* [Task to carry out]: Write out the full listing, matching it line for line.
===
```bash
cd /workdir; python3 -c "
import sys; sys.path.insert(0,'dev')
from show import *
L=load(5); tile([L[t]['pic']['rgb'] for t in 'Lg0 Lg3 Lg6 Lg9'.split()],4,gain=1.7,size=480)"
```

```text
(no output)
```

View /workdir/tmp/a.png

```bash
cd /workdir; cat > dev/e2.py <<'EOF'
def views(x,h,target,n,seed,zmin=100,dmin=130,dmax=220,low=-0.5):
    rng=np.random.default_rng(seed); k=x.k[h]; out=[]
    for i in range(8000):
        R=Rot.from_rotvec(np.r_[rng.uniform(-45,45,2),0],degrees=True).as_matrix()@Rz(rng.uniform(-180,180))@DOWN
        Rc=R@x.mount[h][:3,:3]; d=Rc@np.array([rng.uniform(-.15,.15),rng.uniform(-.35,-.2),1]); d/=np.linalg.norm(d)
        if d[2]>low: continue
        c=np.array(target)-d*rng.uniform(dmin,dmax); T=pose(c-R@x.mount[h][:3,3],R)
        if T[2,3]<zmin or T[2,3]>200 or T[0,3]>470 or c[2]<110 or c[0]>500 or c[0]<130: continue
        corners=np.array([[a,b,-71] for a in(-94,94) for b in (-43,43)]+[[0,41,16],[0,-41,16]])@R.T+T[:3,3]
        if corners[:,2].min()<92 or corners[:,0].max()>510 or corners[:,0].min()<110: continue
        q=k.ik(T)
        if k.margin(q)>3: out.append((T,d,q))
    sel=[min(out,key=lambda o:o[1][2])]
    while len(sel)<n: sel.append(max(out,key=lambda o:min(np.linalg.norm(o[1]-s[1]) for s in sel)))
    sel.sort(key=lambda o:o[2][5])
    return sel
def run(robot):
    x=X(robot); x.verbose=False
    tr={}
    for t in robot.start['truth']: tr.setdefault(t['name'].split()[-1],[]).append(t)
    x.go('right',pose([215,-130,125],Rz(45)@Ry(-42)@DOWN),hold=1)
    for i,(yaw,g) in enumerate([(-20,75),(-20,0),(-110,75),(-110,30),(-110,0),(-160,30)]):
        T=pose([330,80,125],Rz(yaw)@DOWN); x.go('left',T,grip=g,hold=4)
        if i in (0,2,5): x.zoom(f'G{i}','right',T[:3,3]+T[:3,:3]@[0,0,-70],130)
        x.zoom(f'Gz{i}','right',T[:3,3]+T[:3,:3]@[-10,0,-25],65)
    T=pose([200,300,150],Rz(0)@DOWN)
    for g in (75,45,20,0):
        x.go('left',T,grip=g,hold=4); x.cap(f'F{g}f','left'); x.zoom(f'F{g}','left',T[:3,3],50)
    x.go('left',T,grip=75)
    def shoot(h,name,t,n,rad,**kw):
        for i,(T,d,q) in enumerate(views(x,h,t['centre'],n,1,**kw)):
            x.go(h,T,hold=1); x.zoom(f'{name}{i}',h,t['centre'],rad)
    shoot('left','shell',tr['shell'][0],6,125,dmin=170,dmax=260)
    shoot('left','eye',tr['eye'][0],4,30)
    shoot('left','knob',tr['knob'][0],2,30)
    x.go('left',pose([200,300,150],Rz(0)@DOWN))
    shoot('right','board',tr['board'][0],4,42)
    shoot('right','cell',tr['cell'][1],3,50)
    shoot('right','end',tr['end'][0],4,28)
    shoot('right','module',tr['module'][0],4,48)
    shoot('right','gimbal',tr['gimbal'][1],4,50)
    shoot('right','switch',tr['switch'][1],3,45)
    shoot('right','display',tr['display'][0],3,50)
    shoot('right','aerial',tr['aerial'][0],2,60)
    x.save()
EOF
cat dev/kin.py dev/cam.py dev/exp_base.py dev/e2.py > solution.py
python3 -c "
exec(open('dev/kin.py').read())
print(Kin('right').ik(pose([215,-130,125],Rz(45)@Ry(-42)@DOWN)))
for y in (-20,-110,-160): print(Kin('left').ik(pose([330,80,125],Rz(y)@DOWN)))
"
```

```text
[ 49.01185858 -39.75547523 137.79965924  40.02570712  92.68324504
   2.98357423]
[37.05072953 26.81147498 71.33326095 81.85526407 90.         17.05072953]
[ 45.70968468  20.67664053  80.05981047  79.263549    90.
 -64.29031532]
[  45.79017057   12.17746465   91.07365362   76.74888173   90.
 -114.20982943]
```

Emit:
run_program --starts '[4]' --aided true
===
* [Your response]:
```bash
cd /workdir; python3 -c "
import sys; sys.path.insert(0,'dev')
from show import *
L=load(5); tile([L[t]['pic']['rgb'] for t in 'Lg0 Lg3 Lg6 Lg9'.split()],4,gain=1.7,size=480)"
```

```text
(no output)
```

View /workdir/tmp/a.png

```bash
cd /workdir; cat > dev/e2.py <<'EOF'
def views(x,h,target,n,seed,zmin=100,dmin=130,dmax=220,low=-0.5):
    rng=np.random.default_rng(seed); k=x.k[h]; out=[]
    for i in range(8000):
        R=Rot.from_rotvec(np.r_[rng.uniform(-45,45,2),0],degrees=True).as_matrix()@Rz(rng.uniform(-180,180))@DOWN
        Rc=R@x.mount[h][:3,:3]; d=Rc@np.array([rng.uniform(-.15,.15),rng.uniform(-.35,-.2),1]); d/=np.linalg.norm(d)
        if d[2]>low: continue
        c=np.array(target)-d*rng.uniform(dmin,dmax); T=pose(c-R@x.mount[h][:3,3],R)
        if T[2,3]<zmin or T[2,3]>200 or T[0,3]>470 or c[2]<110 or c[0]>500 or c[0]<130: continue
        corners=np.array([[a,b,-71] for a in(-94,94) for b in (-43,43)]+[[0,41,16],[0,-41,16]])@R.T+T[:3,3]
        if corners[:,2].min()<92 or corners[:,0].max()>510 or corners[:,0].min()<110: continue
        q=k.ik(T)
        if k.margin(q)>3: out.append((T,d,q))
    sel=[min(out,key=lambda o:o[1][2])]
    while len(sel)<n: sel.append(max(out,key=lambda o:min(np.linalg.norm(o[1]-s[1]) for s in sel)))
    sel.sort(key=lambda o:o[2][5])
    return sel
def run(robot):
    x=X(robot); x.verbose=False
    tr={}
    for t in robot.start['truth']: tr.setdefault(t['name'].split()[-1],[]).append(t)
    x.go('right',pose([215,-130,125],Rz(45)@Ry(-42)@DOWN),hold=1)
    for i,(yaw,g) in enumerate([(-20,75),(-20,0),(-110,75),(-110,30),(-110,0),(-160,30)]):
        T=pose([330,80,125],Rz(yaw)@DOWN); x.go('left',T,grip=g,hold=4)
        if i in (0,2,5): x.zoom(f'G{i}','right',T[:3,3]+T[:3,:3]@[0,0,-70],130)
        x.zoom(f'Gz{i}','right',T[:3,3]+T[:3,:3]@[-10,0,-25],65)
    T=pose([200,300,150],Rz(0)@DOWN)
    for g in (75,45,20,0):
        x.go('left',T,grip=g,hold=4); x.cap(f'F{g}f','left'); x.zoom(f'F{g}','left',T[:3,3],50)
    x.go('left',T,grip=75)
    def shoot(h,name,t,n,rad,**kw):
        for i,(T,d,q) in enumerate(views(x,h,t['centre'],n,1,**kw)):
            x.go(h,T,hold=1); x.zoom(f'{name}{i}',h,t['centre'],rad)
    shoot('left','shell',tr['shell'][0],6,125,dmin=170,dmax=260)
    shoot('left','eye',tr['eye'][0],4,30)
    shoot('left','knob',tr['knob'][0],2,30)
    x.go('left',pose([200,300,150],Rz(0)@DOWN))
    shoot('right','board',tr['board'][0],4,42)
    shoot('right','cell',tr['cell'][1],3,50)
    shoot('right','end',tr['end'][0],4,28)
    shoot('right','module',tr['module'][0],4,48)
    shoot('right','gimbal',tr['gimbal'][1],4,50)
    shoot('right','switch',tr['switch'][1],3,45)
    shoot('right','display',tr['display'][0],3,50)
    shoot('right','aerial',tr['aerial'][0],2,60)
    x.save()
EOF
cat dev/kin.py dev/cam.py dev/exp_base.py dev/e2.py > solution.py
python3 -c "
exec(open('dev/kin.py').read())
print(Kin('right').ik(pose([215,-130,125],Rz(45)@Ry(-42)@DOWN)))
for y in (-20,-110,-160): print(Kin('left').ik(pose([330,80,125],Rz(y)@DOWN)))
"
```

```text
[ 49.01185858 -39.75547523 137.79965924  40.02570712  92.68324504
   2.98357423]
[37.05072953 26.81147498 71.33326095 81.85526407 90.         17.05072953]
[ 45.70968468  20.67664053  80.05981047  79.263549    90.
 -64.29031532]
[  45.79017057   12.17746465   91.07365362   76.74888173   90.
 -114.20982943]
```

Emit:
run_program --starts '[4]' --aided true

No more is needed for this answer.